G7 se mobiliza para ajudar a economia da Ucrânia e fazer Rússia pagar pelos danos

Ministério da Economia de Kiev estima que perdas totais variam de US$ 564 bilhões a US$ 600 bilhões

  • Por Jovem Pan
  • 19/05/2022 12h59
EFE/EPA/SASCHA STEINBACH países do G7 economia Ucrânia Ministros e Governadores posam para a mídia após as Reuniões dos Ministros das Finanças e Governadores dos Bancos Centrais do G7 em Koenigswinter, perto de Bonn, Alemanha

Os países do G7 vão se reunir na quinta, 18, e sexta, 19, para discutir uma nova rodada de financiamento para cobrir o orçamento ucraniano para o trimestre anual, castigada pela guerra lançada pela Rússia que já beira os três meses. “Estou bastante otimista com o fato de que poderemos levantar os fundos que permitirão à Ucrânia se defender nos próximos meses”, disse Christian Lindner, ministro das Finanças alemão, cujo país preside este ano o grupo de potências.
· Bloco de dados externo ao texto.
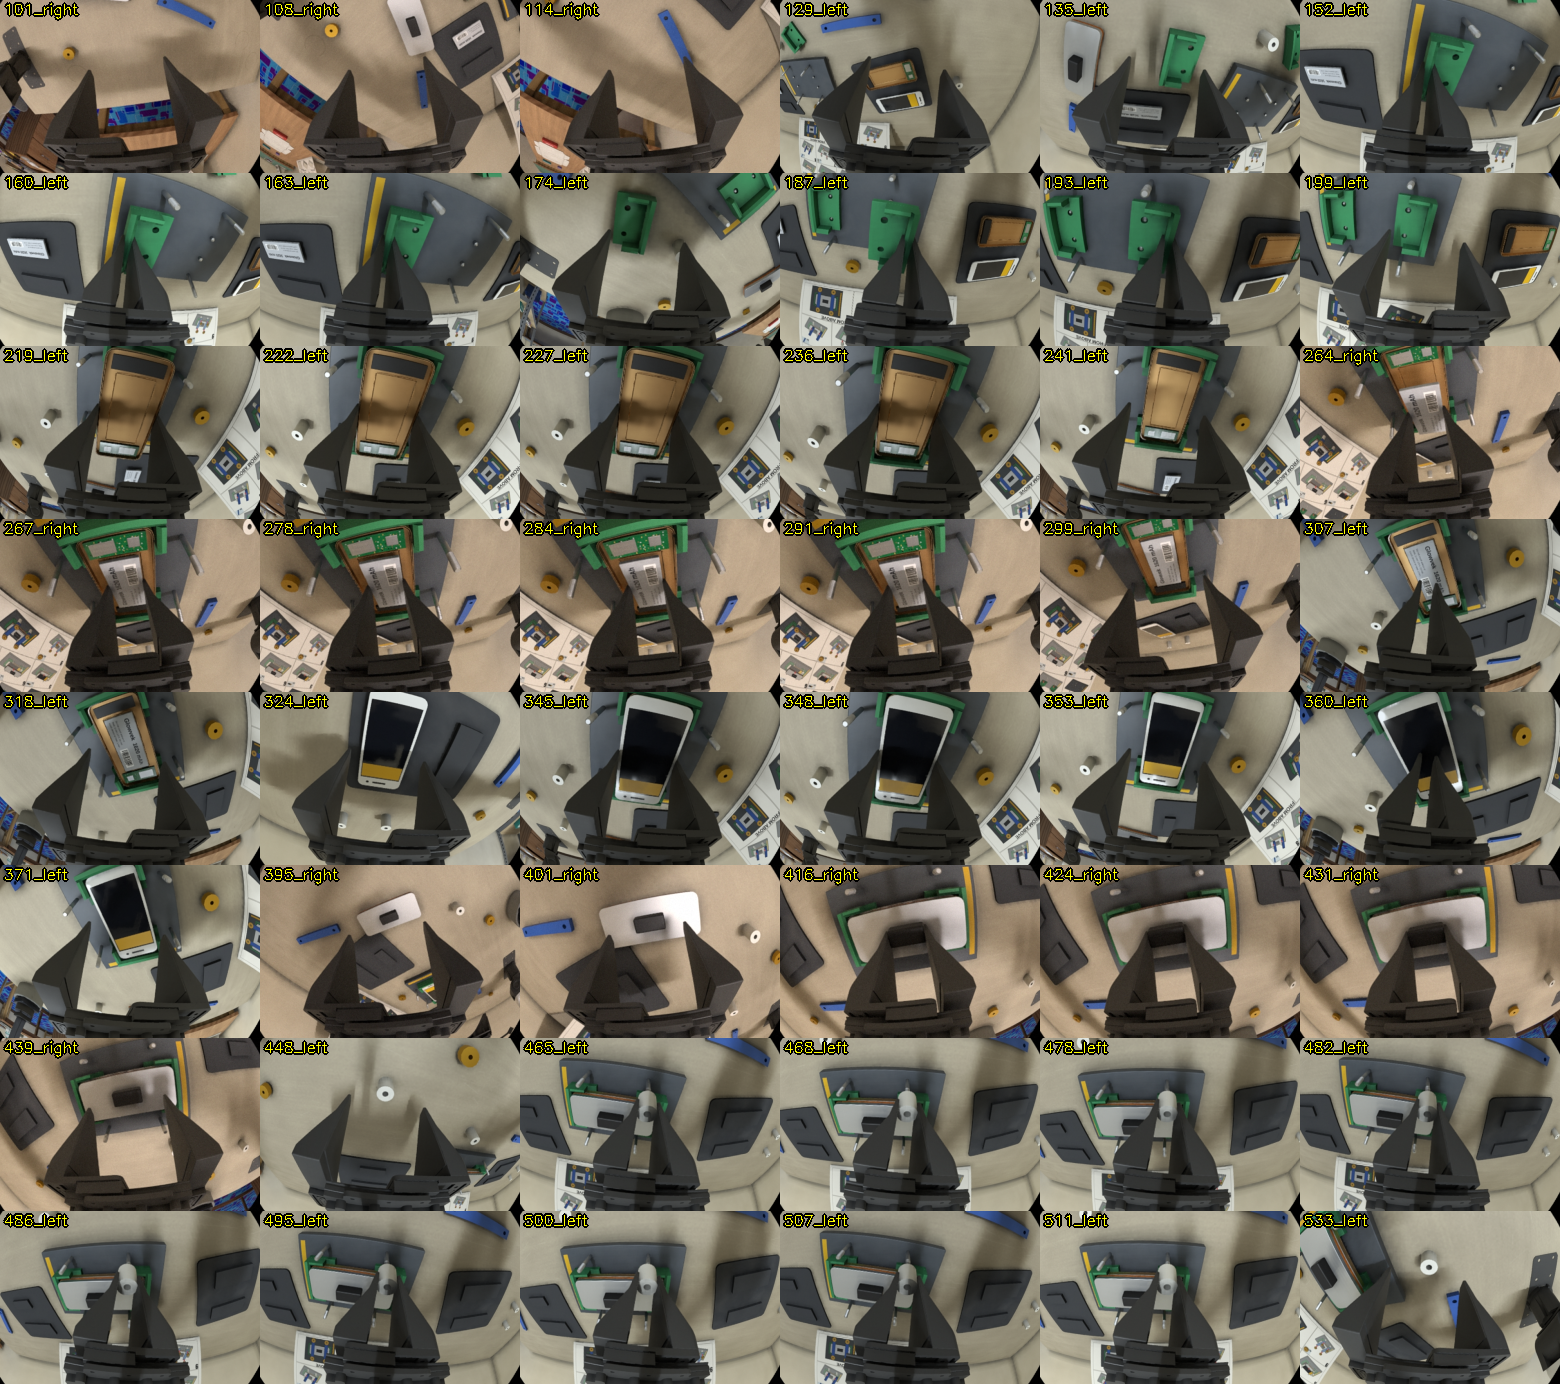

Estima-se que US$ 5 bilhões sejam necessários para sustentar a economia do país, de acordo com Kiev.

A guerra lançada pela Rússia deve causar uma contração maciça da economia ucraniana, estimada em 30% pelo Banco Europeu de Reconstrução e Desenvolvimento (BERD) e de até 45% pelo Banco Mundial. Na semana passada, o presidente dos Estados Unidos, Joe Biden, anunciou uma ajuda de US$ 40 bilhões para a Ucrânia. Desse total, cerca de US$ 7,5 bilhões devem ir para o orçamento no curto prazo, segundo fontes ministeriais do G7.  “Vou pedir aos meus colegas que se juntem a nós para aumentar seu apoio financeiro à Ucrânia (…) que precisa da nossa ajuda e precisa agora”, disse a secretária do Tesouro, Janet Yellen, ao chegar a Königswinter, onde a reunião está sendo realizada. Na quarta-feira, a Comissão Europeia propôs uma “nova ajuda macrofinanceira de até 9 bilhões de euros”, cerca de US$ 9,4 bilhões.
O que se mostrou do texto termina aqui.